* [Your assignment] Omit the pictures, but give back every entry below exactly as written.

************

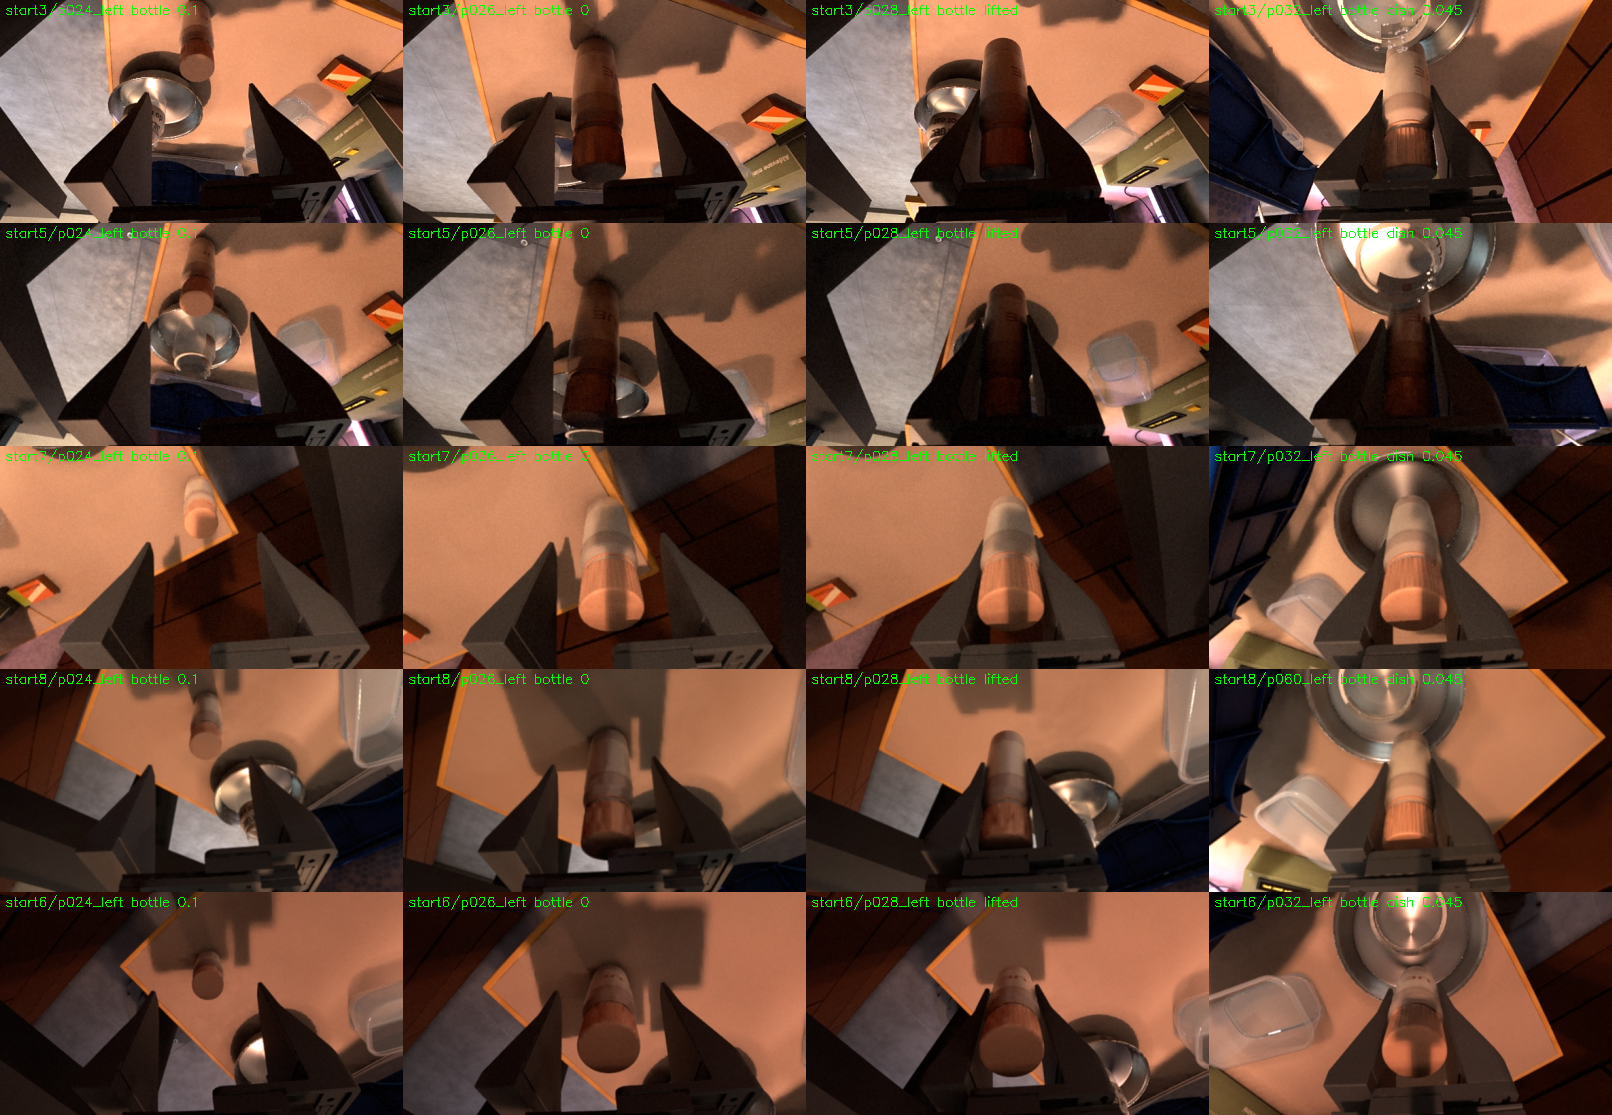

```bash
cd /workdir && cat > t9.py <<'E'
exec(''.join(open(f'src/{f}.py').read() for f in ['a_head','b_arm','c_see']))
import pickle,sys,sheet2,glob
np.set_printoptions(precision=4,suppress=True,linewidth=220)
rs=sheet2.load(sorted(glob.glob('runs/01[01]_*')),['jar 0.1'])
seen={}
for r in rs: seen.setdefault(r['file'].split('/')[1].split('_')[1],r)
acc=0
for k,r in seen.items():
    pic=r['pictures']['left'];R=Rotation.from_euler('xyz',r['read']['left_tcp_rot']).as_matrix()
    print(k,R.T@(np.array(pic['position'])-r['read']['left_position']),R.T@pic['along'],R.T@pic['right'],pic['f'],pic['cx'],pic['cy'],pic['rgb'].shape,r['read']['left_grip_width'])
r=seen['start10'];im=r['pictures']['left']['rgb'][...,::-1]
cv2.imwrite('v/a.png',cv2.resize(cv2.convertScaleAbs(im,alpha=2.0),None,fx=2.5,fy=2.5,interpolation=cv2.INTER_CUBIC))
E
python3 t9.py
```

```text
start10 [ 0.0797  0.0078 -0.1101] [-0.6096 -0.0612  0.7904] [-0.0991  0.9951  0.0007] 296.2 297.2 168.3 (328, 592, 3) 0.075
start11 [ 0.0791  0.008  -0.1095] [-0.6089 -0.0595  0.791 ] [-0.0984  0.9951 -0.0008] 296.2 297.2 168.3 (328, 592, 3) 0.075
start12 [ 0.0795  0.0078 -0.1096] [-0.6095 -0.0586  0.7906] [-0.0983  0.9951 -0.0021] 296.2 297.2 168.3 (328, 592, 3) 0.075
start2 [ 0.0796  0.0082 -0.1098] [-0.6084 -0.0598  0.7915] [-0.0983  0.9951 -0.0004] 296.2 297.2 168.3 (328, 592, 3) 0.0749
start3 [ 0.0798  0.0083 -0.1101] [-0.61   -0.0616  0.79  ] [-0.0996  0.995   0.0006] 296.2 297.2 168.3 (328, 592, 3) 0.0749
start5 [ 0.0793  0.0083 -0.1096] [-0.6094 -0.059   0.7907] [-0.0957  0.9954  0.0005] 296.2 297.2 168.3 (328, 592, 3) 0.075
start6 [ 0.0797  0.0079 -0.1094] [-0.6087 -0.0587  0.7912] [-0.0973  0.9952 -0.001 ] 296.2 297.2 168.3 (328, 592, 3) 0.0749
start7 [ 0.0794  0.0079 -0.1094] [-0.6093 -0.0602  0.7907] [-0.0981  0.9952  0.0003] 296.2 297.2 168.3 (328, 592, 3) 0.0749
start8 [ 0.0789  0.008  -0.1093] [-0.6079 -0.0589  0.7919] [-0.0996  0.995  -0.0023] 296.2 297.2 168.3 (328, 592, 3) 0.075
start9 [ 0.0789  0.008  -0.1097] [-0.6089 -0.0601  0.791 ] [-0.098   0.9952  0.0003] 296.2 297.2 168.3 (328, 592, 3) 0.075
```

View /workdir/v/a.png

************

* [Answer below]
```bash
cd /workdir && cat > t9.py <<'E'
exec(''.join(open(f'src/{f}.py').read() for f in ['a_head','b_arm','c_see']))
import pickle,sys,sheet2,glob
np.set_printoptions(precision=4,suppress=True,linewidth=220)
rs=sheet2.load(sorted(glob.glob('runs/01[01]_*')),['jar 0.1'])
seen={}
for r in rs: seen.setdefault(r['file'].split('/')[1].split('_')[1],r)
acc=0
for k,r in seen.items():
    pic=r['pictures']['left'];R=Rotation.from_euler('xyz',r['read']['left_tcp_rot']).as_matrix()
    print(k,R.T@(np.array(pic['position'])-r['read']['left_position']),R.T@pic['along'],R.T@pic['right'],pic['f'],pic['cx'],pic['cy'],pic['rgb'].shape,r['read']['left_grip_width'])
r=seen['start10'];im=r['pictures']['left']['rgb'][...,::-1]
cv2.imwrite('v/a.png',cv2.resize(cv2.convertScaleAbs(im,alpha=2.0),None,fx=2.5,fy=2.5,interpolation=cv2.INTER_CUBIC))
E
python3 t9.py
```

```text
start10 [ 0.0797  0.0078 -0.1101] [-0.6096 -0.0612  0.7904] [-0.0991  0.9951  0.0007] 296.2 297.2 168.3 (328, 592, 3) 0.075
start11 [ 0.0791  0.008  -0.1095] [-0.6089 -0.0595  0.791 ] [-0.0984  0.9951 -0.0008] 296.2 297.2 168.3 (328, 592, 3) 0.075
start12 [ 0.0795  0.0078 -0.1096] [-0.6095 -0.0586  0.7906] [-0.0983  0.9951 -0.0021] 296.2 297.2 168.3 (328, 592, 3) 0.075
start2 [ 0.0796  0.0082 -0.1098] [-0.6084 -0.0598  0.7915] [-0.0983  0.9951 -0.0004] 296.2 297.2 168.3 (328, 592, 3) 0.0749
start3 [ 0.0798  0.0083 -0.1101] [-0.61   -0.0616  0.79  ] [-0.0996  0.995   0.0006] 296.2 297.2 168.3 (328, 592, 3) 0.0749
start5 [ 0.0793  0.0083 -0.1096] [-0.6094 -0.059   0.7907] [-0.0957  0.9954  0.0005] 296.2 297.2 168.3 (328, 592, 3) 0.075
start6 [ 0.0797  0.0079 -0.1094] [-0.6087 -0.0587  0.7912] [-0.0973  0.9952 -0.001 ] 296.2 297.2 168.3 (328, 592, 3) 0.0749
start7 [ 0.0794  0.0079 -0.1094] [-0.6093 -0.0602  0.7907] [-0.0981  0.9952  0.0003] 296.2 297.2 168.3 (328, 592, 3) 0.0749
start8 [ 0.0789  0.008  -0.1093] [-0.6079 -0.0589  0.7919] [-0.0996  0.995  -0.0023] 296.2 297.2 168.3 (328, 592, 3) 0.075
start9 [ 0.0789  0.008  -0.1097] [-0.6089 -0.0601  0.791 ] [-0.098   0.9952  0.0003] 296.2 297.2 168.3 (328, 592, 3) 0.075
```

View /workdir/v/a.png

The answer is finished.